Aproximávamo-nos velozmente do planeta. Este agigantava-se diante dos meus olhos, e eu podia já distinguir os oceanos, perceber depois os contornos da Europa, e, de repente, acordou no meu coração uma grande e sagrada inveja.
- Como poderia existir uma cópia, e qual a finalidade da sua existência? Eu amo e só posso amar essa Terra que acabo de deixar, na qual perduram ainda as gotas daquele sangue, que ingrato!, derramei ao desprender-me da vida. Mas nunca, nunca deixei de amar a nossa Terra, e talvez até aquela noite em que a abandonei tivesse sido o momento em que a amei mais apaixonada e dolorosamente! Existe também a dor nesta nova Terra? Será que, na nossa, só podemos viver com a dor ou graças a ela? Não sabemos amar de outro modo nem conhecemos outro amor. Eu quero dor para poder amar. Quero, sim, neste momento apenas anseio por poder beijar, banhado em lágrimas, a Terra que abandonei! E não quero, não aceito nenhuma outra vida senão a da nossa Terra!

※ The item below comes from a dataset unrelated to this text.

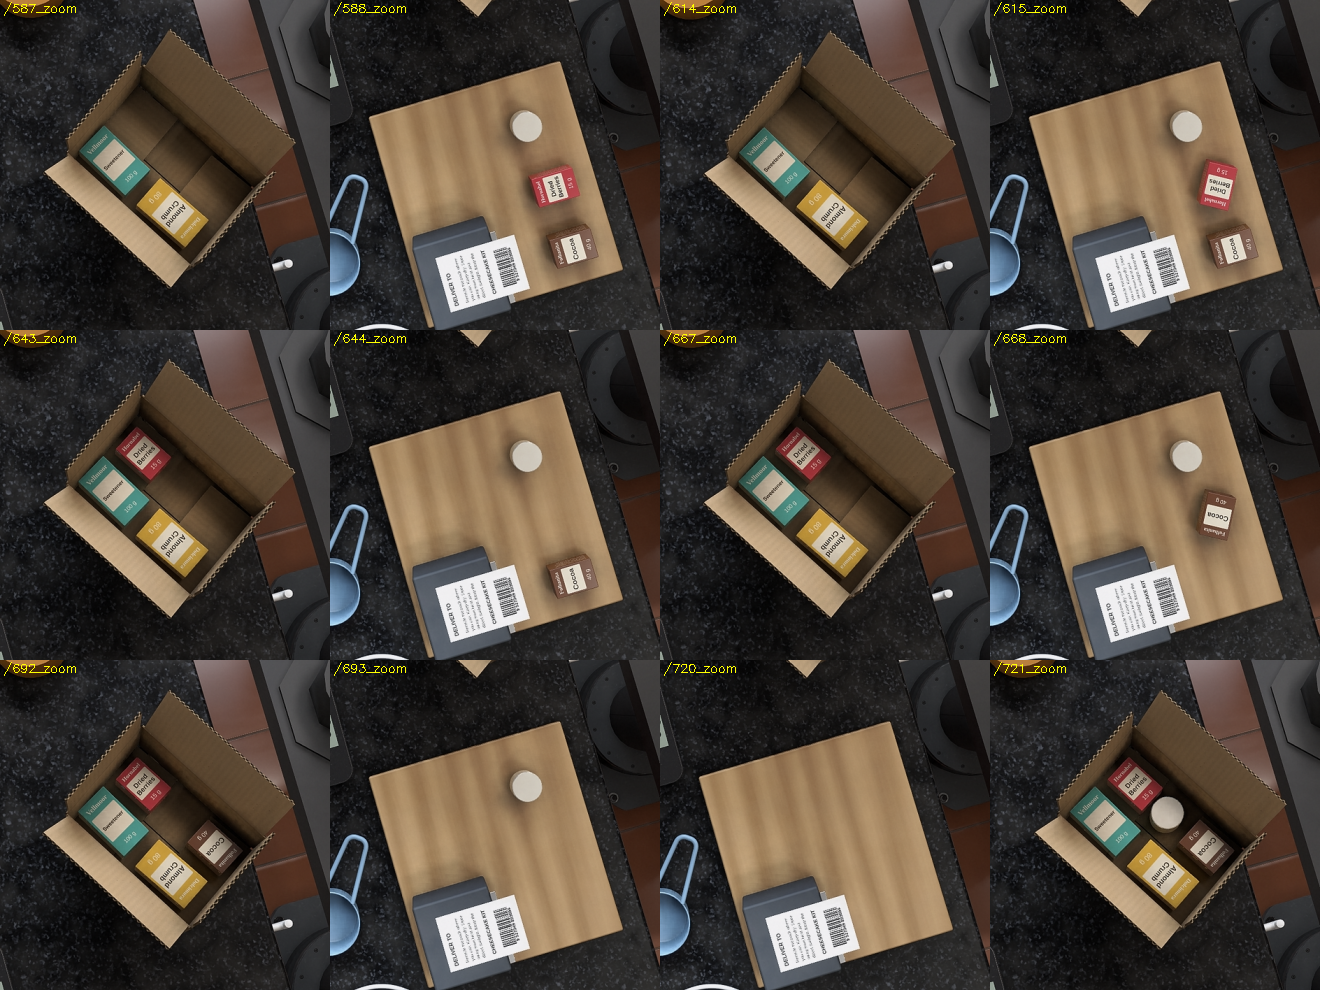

Mas o meu companheiro já me tinha deixado. Tinha chegado, sem me ter apercebido, àquela outra Terra, à clara luz solar de um dia de paradisíaca beleza. Creio que me encontrava numa daquelas ilhas que formam o arquipélago helênico, se não era, porventura, algum ponto da costa que ali circunda o mar Egeu. Oh! Era tudo tal como entre nós, simplesmente tudo parecia encontrar-se numa disposição firme e resplandecer numa grande vitória, santa e finalmente conquistada. O mar suave, de um azul-escuro, batia suavemente contra o litoral e cingia-se contra ele com um imenso, visível e quase inconsciente amor. As árvores sombrias apareciam em todo o esplendor da floração, e estou convencido de que as suas folhas inumeráveis me davam as boas-vindas com o seu leve e amistoso sussurro, murmurando-me ignoradas palavras de amor. A relva ostentava uma verdura muito fresca e brilhante; os pássaros cruzavam em bandos pelo ar, e os passarinhos pousavam-me, sem ponta de medo, nos ombros e nos braços, e davam-me alegres pancadinhas com as suas asinhas trêmulas, e, finalmente, eu olhava e reconhecia também os homens daquela Terra feliz. As pessoas chegavam-se a mim espontaneamente; rodeavam-me e davam-me beijos. Eram filhos do Sol, filhos do seu Sol... Oh, e como eram bonitos! Nunca eu vi na nossa Terra homens tão belos. Quando muito poderemos encontrar nas crianças, nos seus mais tenros anos, um reflexo fraco e longínquo de semelhante formosura. Esses homens felizes tinham rostos claros e cheios de luz. No seu rosto transparecia a inteligência e um saber que, permita-se a expressão, parecia completo até à tranqüilidade, e, no entanto, esses rostos respiravam um alvoroço especial; tanto as palavras como a voz desses homens demonstravam uma alegria pueril. Oh, ao primeiro olhar que pousei naqueles rostos, compreendi logo tudo, tudo! Aquela era a Terra, a Terra não manchada pelo pecado original, na qual viviam homens que não tinham pecado, e viviam num Paraíso idêntico àquele em que, segundo todas as tradições da Humanidade, viveram os nossos primeiros pais antes da “queda”, sem a mínima diferença, a não ser que a Terra toda era, por todo lado, um só Paraíso. Aqueles homens aproximavam-se de mim com afetuosidade, sorriam-me e acariciavam-me; conduziam-me ao seu lar e todos se esforçavam, à porfia, por me tranqüilizarem. Oh!, não me faziam pergunta alguma; pareciam saber de tudo, e só ansiavam por afugentar, o mais depressa possível do meu rosto, todo vestígio de dor.